County Board Chairman Rodney Bounds said it's a complicated issue as to how to proceed, and it wasn't going to all get settled on Monday.
"We have a signed contract with the employees for two years," he said. "That's pretty hard to take and undo and say, well, this wasn't done right. I'm not saying something wasn't done right -- don't get me wrong. I don't know."
"You are right, we have a contract," Gibson responded. "But since 2005, we've had a contract that said the employee will accept 50 percent [of the increase]. So we haven't followed the contract unless we find documentation that says it was the intent of the board to have enough room that we'll pay their share. But that doesn't make sense,
But Gibson agreed with Bounds that a fresh set of eyes looking at the problem would be helpful now.
Need for review
Gibson said it's imperative the county board spend the proper money now on attorneys who can get to the bottom of this problem and also to audit the labor contract and employee materials.
"In 2008, I told you you've got to have somebody look at your personnel policies, your contracts and your benefit book. I've been warning you folks since '08. It's never been done," Gibson said. "You've got to pull these books together, or you're going to get in a jam like you are now. I think this has cost you over a half a million dollars. Not you, the taxpayer. That's what I think. OK?"
He continued: "What you have here is you need some legal help now.
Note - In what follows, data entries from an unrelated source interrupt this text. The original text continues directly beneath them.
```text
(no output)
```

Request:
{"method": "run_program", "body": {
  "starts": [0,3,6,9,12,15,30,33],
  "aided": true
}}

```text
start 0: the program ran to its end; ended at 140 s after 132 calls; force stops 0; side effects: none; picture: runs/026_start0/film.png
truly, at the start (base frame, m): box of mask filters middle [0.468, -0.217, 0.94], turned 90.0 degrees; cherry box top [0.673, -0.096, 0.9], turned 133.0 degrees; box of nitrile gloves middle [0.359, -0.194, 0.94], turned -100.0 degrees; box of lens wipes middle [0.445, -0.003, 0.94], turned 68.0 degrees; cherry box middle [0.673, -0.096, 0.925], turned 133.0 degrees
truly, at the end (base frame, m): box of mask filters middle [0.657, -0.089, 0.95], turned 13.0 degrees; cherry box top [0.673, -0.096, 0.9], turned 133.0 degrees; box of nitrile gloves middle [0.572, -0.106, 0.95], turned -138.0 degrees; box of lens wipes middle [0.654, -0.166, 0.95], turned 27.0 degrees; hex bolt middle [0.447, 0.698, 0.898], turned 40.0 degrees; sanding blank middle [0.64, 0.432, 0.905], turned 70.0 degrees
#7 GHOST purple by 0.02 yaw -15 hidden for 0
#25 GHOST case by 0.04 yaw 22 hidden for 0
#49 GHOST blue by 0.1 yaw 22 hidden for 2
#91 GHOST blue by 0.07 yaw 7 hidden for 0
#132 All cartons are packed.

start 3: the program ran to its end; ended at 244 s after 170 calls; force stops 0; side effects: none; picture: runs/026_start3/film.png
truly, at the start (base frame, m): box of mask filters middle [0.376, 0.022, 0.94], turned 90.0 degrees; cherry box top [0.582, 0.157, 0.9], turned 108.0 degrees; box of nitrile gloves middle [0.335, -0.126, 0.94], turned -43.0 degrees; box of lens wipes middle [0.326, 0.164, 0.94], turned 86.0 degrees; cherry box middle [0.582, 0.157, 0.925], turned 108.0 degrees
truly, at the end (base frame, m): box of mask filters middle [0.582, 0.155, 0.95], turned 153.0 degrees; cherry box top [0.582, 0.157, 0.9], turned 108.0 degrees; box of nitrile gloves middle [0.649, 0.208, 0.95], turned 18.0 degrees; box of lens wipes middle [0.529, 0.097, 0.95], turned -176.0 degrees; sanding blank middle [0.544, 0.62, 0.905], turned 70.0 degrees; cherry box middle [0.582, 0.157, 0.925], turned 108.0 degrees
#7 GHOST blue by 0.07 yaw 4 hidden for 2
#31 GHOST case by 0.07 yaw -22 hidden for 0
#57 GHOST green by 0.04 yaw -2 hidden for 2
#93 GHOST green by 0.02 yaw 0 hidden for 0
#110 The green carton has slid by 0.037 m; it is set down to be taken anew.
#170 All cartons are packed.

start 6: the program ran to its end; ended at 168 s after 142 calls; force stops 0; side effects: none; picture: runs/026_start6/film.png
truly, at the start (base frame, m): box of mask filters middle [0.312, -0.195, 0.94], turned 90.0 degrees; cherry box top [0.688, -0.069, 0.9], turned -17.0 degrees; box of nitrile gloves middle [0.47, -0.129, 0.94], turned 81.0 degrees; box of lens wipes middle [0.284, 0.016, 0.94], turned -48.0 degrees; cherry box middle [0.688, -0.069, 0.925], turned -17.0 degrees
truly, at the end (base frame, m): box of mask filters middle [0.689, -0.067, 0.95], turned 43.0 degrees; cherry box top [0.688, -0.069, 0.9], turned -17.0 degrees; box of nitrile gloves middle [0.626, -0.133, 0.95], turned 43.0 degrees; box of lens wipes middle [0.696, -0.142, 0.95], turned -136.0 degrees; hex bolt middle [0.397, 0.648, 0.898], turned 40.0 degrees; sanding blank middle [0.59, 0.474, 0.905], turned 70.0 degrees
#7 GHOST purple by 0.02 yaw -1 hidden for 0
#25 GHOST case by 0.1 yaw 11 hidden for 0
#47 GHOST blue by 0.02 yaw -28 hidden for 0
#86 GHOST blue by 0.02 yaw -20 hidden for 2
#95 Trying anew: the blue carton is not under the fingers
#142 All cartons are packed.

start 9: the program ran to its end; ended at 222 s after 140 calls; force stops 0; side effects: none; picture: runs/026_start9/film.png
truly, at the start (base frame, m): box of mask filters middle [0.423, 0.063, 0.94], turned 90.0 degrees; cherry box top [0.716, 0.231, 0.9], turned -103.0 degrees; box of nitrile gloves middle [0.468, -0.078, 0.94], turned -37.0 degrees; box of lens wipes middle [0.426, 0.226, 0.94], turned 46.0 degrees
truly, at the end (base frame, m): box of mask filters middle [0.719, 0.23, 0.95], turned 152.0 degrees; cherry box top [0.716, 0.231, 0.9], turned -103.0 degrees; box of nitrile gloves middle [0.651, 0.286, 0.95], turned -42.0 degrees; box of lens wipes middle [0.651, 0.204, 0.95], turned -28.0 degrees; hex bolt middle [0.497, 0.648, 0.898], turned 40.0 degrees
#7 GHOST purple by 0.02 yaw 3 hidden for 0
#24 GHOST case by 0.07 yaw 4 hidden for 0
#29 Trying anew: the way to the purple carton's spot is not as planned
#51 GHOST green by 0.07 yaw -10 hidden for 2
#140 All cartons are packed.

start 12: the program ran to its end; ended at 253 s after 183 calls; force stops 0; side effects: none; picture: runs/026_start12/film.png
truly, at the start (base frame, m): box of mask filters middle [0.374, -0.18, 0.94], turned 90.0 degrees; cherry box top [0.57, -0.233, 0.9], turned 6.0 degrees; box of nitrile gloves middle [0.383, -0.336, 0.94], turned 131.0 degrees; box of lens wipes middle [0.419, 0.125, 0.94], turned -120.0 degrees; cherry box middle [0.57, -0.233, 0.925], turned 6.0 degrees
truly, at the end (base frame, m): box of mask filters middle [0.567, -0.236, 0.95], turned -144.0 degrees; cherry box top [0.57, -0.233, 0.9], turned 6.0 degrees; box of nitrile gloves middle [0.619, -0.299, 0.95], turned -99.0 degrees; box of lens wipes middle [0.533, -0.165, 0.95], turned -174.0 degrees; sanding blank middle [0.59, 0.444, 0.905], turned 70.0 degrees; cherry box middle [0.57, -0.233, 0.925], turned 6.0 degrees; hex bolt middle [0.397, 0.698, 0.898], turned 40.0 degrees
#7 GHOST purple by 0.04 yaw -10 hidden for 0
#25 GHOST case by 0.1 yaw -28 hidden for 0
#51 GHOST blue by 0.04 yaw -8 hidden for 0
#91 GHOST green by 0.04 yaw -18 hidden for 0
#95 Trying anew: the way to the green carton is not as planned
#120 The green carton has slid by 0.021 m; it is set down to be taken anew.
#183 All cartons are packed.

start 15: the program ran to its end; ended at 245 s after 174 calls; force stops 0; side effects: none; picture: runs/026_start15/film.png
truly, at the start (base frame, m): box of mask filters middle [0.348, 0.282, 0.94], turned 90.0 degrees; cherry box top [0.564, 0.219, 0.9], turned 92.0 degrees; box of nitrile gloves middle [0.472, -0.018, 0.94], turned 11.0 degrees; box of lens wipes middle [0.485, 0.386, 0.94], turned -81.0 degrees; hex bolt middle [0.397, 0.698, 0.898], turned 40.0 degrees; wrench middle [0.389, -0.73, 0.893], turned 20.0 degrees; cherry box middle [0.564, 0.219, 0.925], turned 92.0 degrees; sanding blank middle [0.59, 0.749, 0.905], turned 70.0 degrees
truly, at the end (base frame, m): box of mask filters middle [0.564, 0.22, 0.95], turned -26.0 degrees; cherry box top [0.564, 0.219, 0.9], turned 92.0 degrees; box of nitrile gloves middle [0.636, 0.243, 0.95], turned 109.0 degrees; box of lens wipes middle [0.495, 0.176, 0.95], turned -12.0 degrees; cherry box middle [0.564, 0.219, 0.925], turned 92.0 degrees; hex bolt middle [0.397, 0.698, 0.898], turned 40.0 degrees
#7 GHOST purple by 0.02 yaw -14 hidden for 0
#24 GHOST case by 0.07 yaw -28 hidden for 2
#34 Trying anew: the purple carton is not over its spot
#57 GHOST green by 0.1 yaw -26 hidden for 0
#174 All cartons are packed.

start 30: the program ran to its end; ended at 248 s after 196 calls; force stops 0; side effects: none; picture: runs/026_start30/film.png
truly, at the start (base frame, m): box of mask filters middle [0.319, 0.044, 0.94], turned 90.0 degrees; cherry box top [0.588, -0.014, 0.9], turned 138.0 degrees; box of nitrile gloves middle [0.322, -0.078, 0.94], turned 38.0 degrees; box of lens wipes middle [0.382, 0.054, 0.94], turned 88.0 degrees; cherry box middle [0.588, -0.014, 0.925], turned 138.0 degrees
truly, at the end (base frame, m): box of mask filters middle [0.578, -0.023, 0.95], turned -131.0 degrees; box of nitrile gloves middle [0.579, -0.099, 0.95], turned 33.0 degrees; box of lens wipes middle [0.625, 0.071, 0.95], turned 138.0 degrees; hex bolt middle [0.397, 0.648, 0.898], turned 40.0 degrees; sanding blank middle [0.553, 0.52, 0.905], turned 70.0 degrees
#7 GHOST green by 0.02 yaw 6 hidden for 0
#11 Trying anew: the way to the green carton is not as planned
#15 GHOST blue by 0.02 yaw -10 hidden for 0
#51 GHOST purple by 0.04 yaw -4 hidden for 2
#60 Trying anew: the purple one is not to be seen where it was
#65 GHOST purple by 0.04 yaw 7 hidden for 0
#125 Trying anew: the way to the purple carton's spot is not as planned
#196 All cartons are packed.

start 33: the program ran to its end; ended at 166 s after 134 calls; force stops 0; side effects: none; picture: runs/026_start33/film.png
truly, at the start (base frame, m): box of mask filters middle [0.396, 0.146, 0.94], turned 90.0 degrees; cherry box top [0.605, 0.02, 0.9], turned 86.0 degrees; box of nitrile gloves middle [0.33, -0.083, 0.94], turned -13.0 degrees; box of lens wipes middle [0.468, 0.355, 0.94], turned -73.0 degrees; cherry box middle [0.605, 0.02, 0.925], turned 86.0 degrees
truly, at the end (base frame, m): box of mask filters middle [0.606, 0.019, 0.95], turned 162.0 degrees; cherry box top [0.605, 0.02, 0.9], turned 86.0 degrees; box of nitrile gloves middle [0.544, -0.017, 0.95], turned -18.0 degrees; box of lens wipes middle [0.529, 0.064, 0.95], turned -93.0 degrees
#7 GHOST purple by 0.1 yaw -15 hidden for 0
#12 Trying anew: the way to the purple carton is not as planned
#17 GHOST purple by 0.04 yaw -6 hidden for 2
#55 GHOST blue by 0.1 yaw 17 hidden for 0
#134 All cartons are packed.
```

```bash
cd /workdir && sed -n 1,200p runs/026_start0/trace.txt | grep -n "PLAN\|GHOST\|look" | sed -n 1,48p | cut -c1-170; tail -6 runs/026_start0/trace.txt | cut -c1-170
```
And I can understand precisely what Mrs. Derby's talking about. When I add up -- when I take the increases in the premium, and then divide that in half, each employee should be paying at least $90 per month more now. It should have been eased into over the years. There were years the premium dropped."
Gibson said if the payroll has been in error for six years, at an estimated cost to the county of more than $100,000, something has to be done.
"I don't like being a messenger like this, because I love our employees," Gibson said. "But I also love our taxpayers. This isn't right, I don't think."